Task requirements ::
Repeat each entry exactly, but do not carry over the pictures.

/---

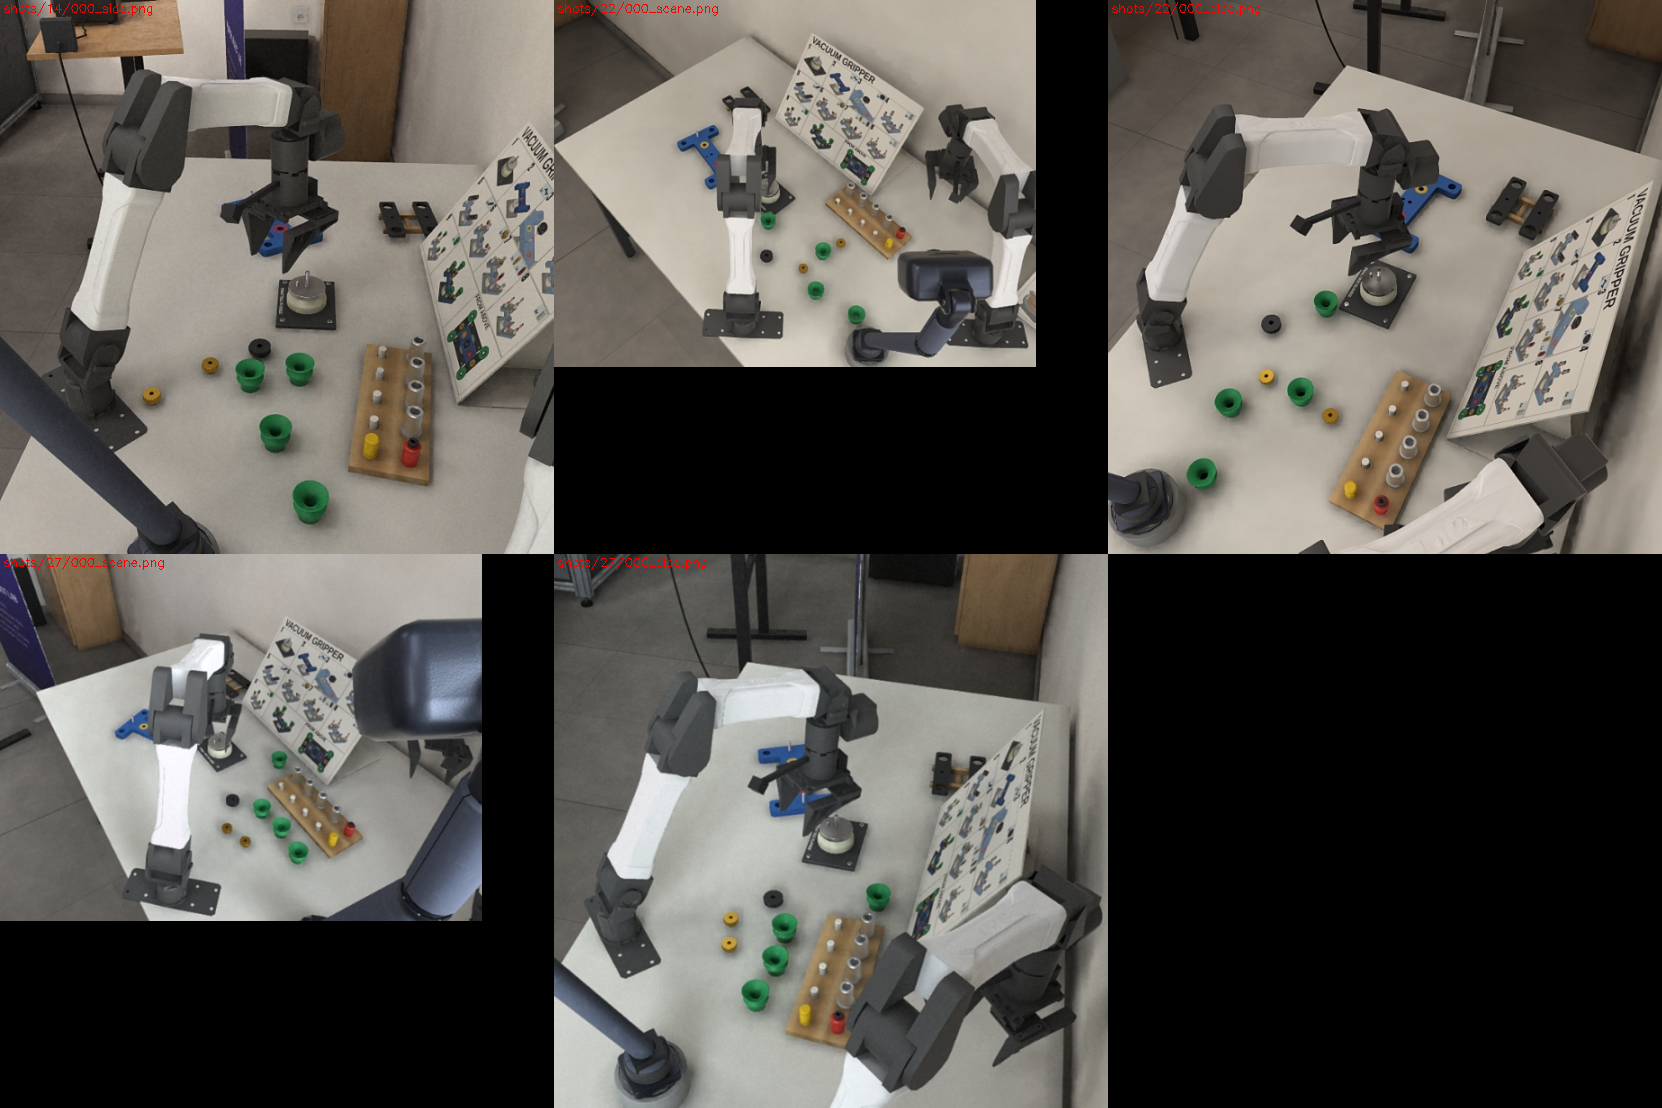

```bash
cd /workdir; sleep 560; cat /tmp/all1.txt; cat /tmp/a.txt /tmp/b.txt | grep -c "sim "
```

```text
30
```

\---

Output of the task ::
```bash
cd /workdir; sleep 560; cat /tmp/all1.txt; cat /tmp/a.txt /tmp/b.txt | grep -c "sim "
```

```text
30
```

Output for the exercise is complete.